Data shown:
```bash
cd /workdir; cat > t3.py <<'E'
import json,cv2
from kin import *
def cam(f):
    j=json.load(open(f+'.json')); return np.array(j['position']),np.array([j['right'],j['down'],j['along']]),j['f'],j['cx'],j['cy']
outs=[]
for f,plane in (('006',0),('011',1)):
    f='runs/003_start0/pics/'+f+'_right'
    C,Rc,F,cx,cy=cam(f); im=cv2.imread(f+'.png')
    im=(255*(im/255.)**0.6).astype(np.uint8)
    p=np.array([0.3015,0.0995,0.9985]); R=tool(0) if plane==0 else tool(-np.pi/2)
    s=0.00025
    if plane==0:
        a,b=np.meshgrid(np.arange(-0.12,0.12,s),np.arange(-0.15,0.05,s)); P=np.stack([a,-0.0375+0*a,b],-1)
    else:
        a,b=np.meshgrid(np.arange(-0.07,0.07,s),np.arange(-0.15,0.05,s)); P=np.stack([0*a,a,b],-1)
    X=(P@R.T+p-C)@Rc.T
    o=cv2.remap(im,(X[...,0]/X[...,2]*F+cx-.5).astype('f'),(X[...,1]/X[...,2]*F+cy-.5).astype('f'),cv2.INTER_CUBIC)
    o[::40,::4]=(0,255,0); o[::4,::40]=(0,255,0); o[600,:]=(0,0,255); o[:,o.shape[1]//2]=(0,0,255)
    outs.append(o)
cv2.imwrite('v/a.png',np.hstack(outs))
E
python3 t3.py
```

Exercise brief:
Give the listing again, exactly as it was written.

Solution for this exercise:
```bash
cd /workdir; cat > t3.py <<'E'
import json,cv2
from kin import *
def cam(f):
    j=json.load(open(f+'.json')); return np.array(j['position']),np.array([j['right'],j['down'],j['along']]),j['f'],j['cx'],j['cy']
outs=[]
for f,plane in (('006',0),('011',1)):
    f='runs/003_start0/pics/'+f+'_right'
    C,Rc,F,cx,cy=cam(f); im=cv2.imread(f+'.png')
    im=(255*(im/255.)**0.6).astype(np.uint8)
    p=np.array([0.3015,0.0995,0.9985]); R=tool(0) if plane==0 else tool(-np.pi/2)
    s=0.00025
    if plane==0:
        a,b=np.meshgrid(np.arange(-0.12,0.12,s),np.arange(-0.15,0.05,s)); P=np.stack([a,-0.0375+0*a,b],-1)
    else:
        a,b=np.meshgrid(np.arange(-0.07,0.07,s),np.arange(-0.15,0.05,s)); P=np.stack([0*a,a,b],-1)
    X=(P@R.T+p-C)@Rc.T
    o=cv2.remap(im,(X[...,0]/X[...,2]*F+cx-.5).astype('f'),(X[...,1]/X[...,2]*F+cy-.5).astype('f'),cv2.INTER_CUBIC)
    o[::40,::4]=(0,255,0); o[::4,::40]=(0,255,0); o[600,:]=(0,0,255); o[:,o.shape[1]//2]=(0,0,255)
    outs.append(o)
cv2.imwrite('v/a.png',np.hstack(outs))
E
python3 t3.py
```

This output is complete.